成人への補助呼吸 5〜6秒に1回→6秒に1回(1分間に10回)
小児への補助呼吸3〜5秒に1回→2〜3秒に1回(1分間に20〜30回)

BVMは「どう」してる?
 話が変わって申し訳ないのですが、皆さんは普段、BVM(バックバルブマスク)を使用しますか? デンマークのアンビュー社の製品が知られているため、「アンビューバッグ」と呼ばれることが多いですが、まぁ、好きに呼んでください。バッグマスクでもいいです。僕個人としては、商品名を一般名化するのは、ジョアに失礼だな(ヤクルト強い)とか、例えるときもいつもオロナミンCでええんかな(デカビタCよく飲んだよ)とか、いろいろ思うところもあります。ボスミンなどは完全に市民権を得ており、どう見ても商品名はアドレナリンなのに、毎度毎度「ボスミン」と呼ばれています。「そろそろお口チャックしなさい」の「チャック」すら商標なので、世の中は怖いです。お口チャックします。

 で、BVMなのですが、みなさんはこれで換気をするときに、BVMを「もむ」といいますか? 「押す」といいますか? 動作としては手指の屈曲なので、握るような動作になるのですが、さすがに「BVMを握る」はおかしい。しかしこれはどう表現したものか。実は、前職のボスがBVM使用中に突然聞いてきたのです。

「あんな、みんなこれ、もむ言うてる? 押す言うてる?」

 あぁ、確かに、自分はいつも何て言ってるだろう。
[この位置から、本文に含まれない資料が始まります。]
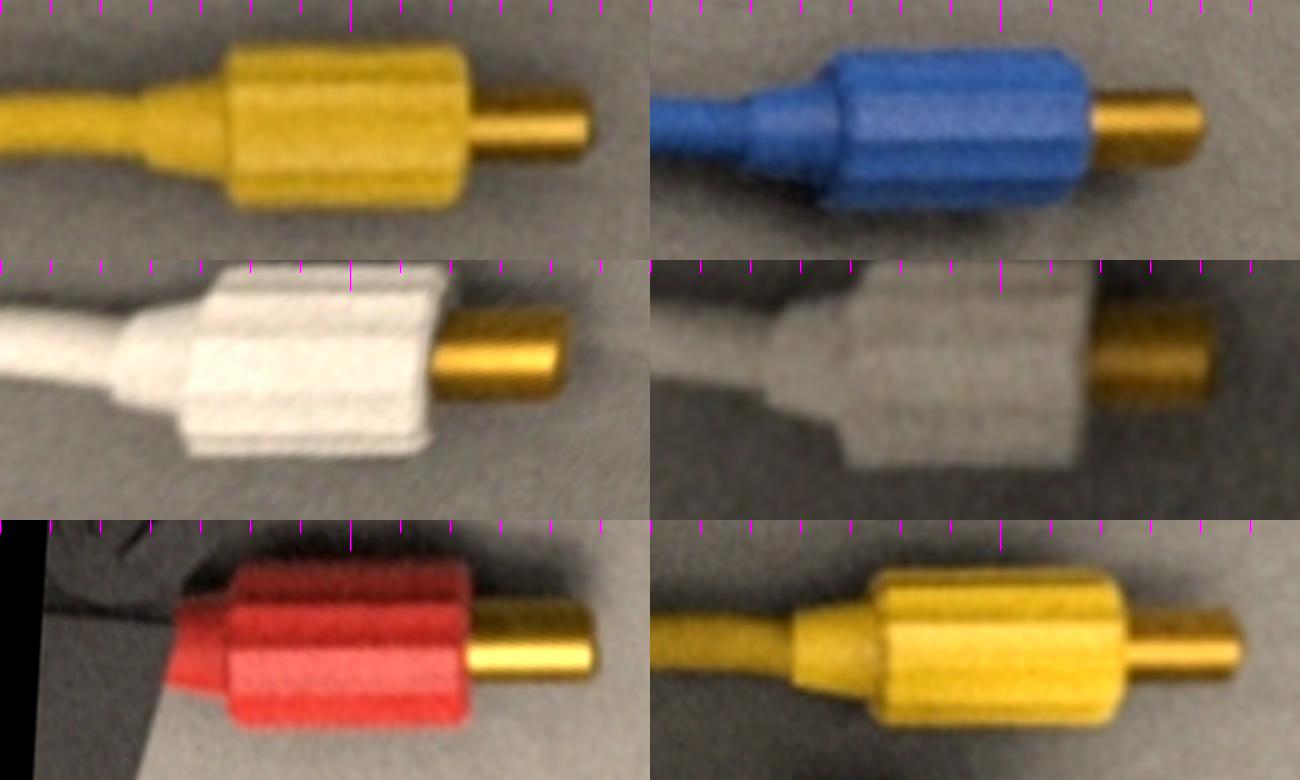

6秒に1回もんでください? 押してください? 僕はもむ派かもしれません。押すって、なんか押し込むようなイメージがあるので……。こんなもん正解もないですし、BVMかアンビューかと言うくらいどうでもいいことではあるのですが、なんとなく、BVMの回数を指導するときになんて言おうかな……なんて思いながら、新しくなったガイドラインに目を通したのでした。